Госпожа де Люрсе согласилась с такой радостью, будто никогда не питала к нему отвращения, и граф вышел.

– Вот, – сказала она, когда мы остались одни, – самый опасный фат, самый злобный сплетник, самый скверный негодяй при дворе.

– Если вы так дурно о нем думаете, – спросил я, – зачем вы его принимаете?

– Зачем! – ответила она. – Если бы мы поддерживали отношения лишь с теми, кого уважаем, то скоро остались бы в полном одиночестве. Чем меньше любят таких людей, как Версак, тем больше с ними считаются. Как их ни ласкай, они все равно будут тебя поносить; но если вдруг порвать с ними, они тебя растопчут. Этот человек высокого мнения только о самом себе и клевещет на весь свет без совести и без милосердия. Десятка два женщин, таких же легкомысленных, безнравственных и, может быть, еще более презренных, чем он, создали ему славу и сделали модным кумиром. Он изъясняется на каком-то особенном жаргоне, в котором соединяет поверхностный лоск светского фата с безапелляционностью педанта. Он не знает ничего, а судит обо всем.

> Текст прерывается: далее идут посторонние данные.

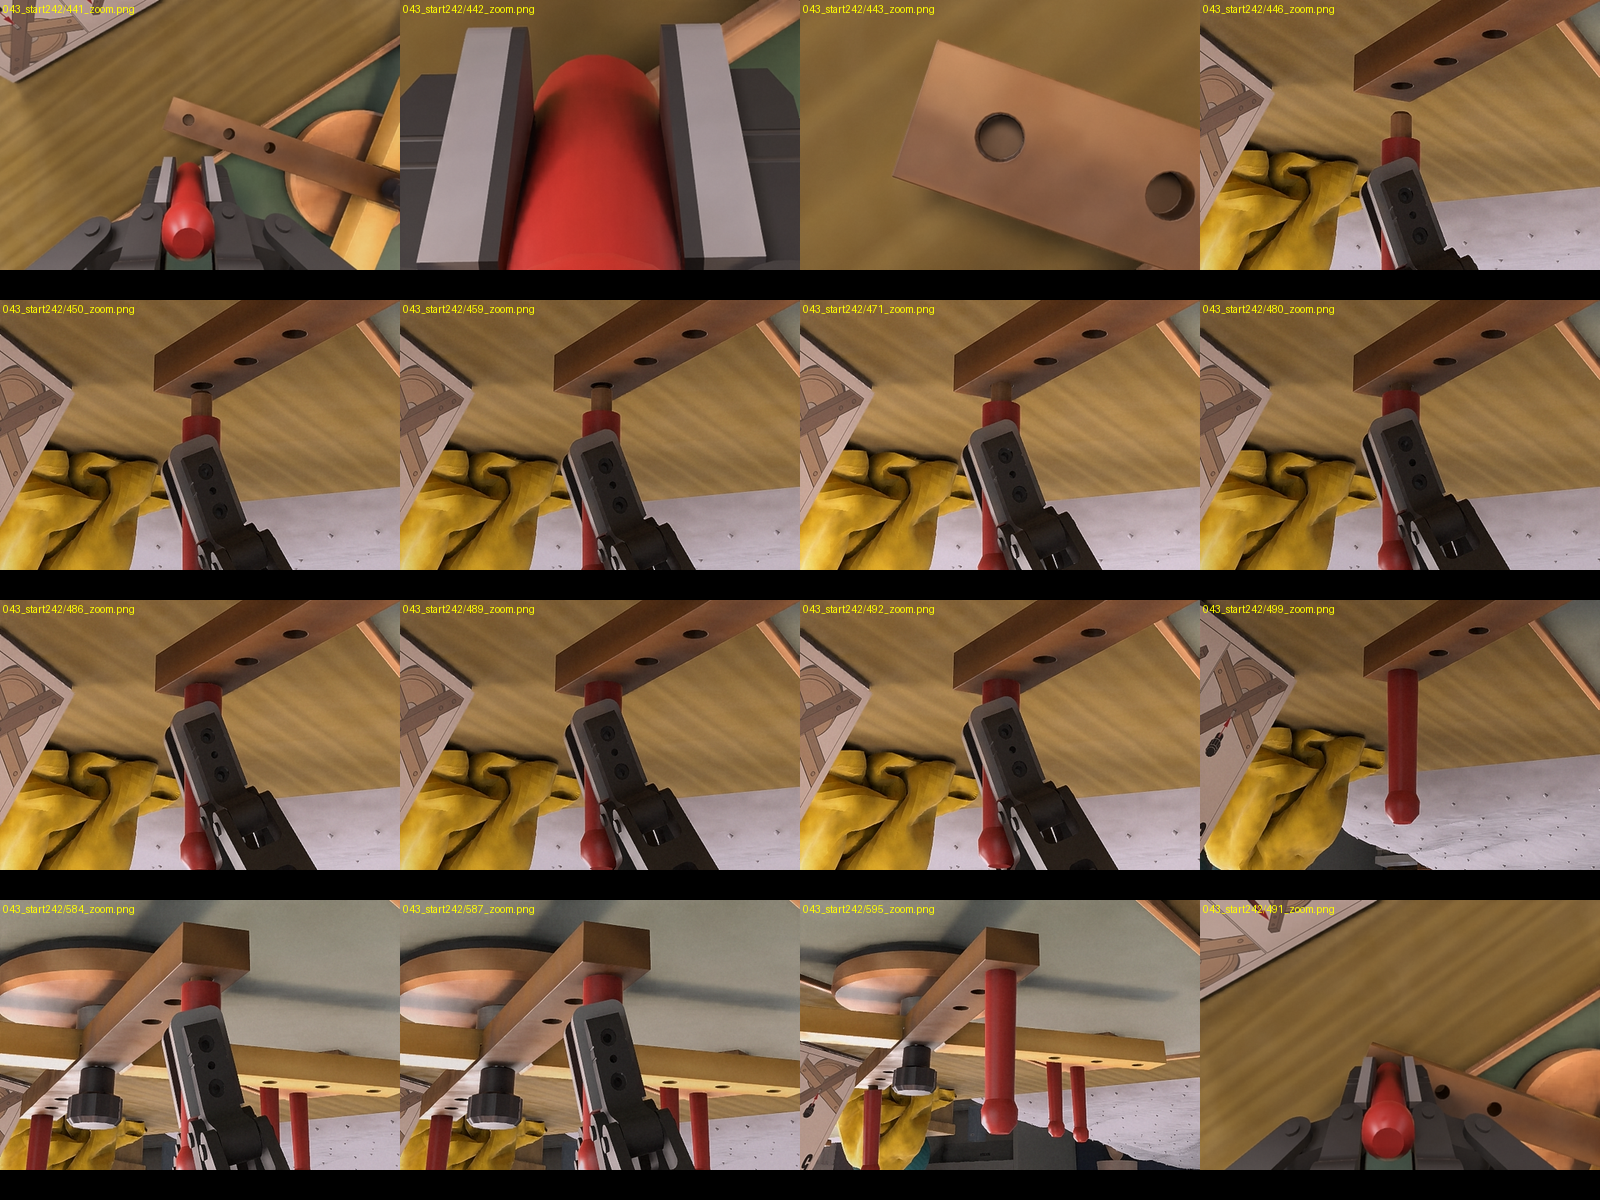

Но он носит громкое имя. Он так хвастает своим умом, что в конце концов убедил всех, что умен. В свете боятся его злого языка; все его ненавидят, и оттого он всюду принят.

Несмотря на горячность, с какой госпожа де Люрсе рисовала этот убийственный портрет Версака, ей не удалось убедить меня в его верности. Версак служил мне теперь образцом для подражания, и я объяснял себе ее нелестный отзыв и отвращение только досадой на то, что он сумел избежать ее сетей.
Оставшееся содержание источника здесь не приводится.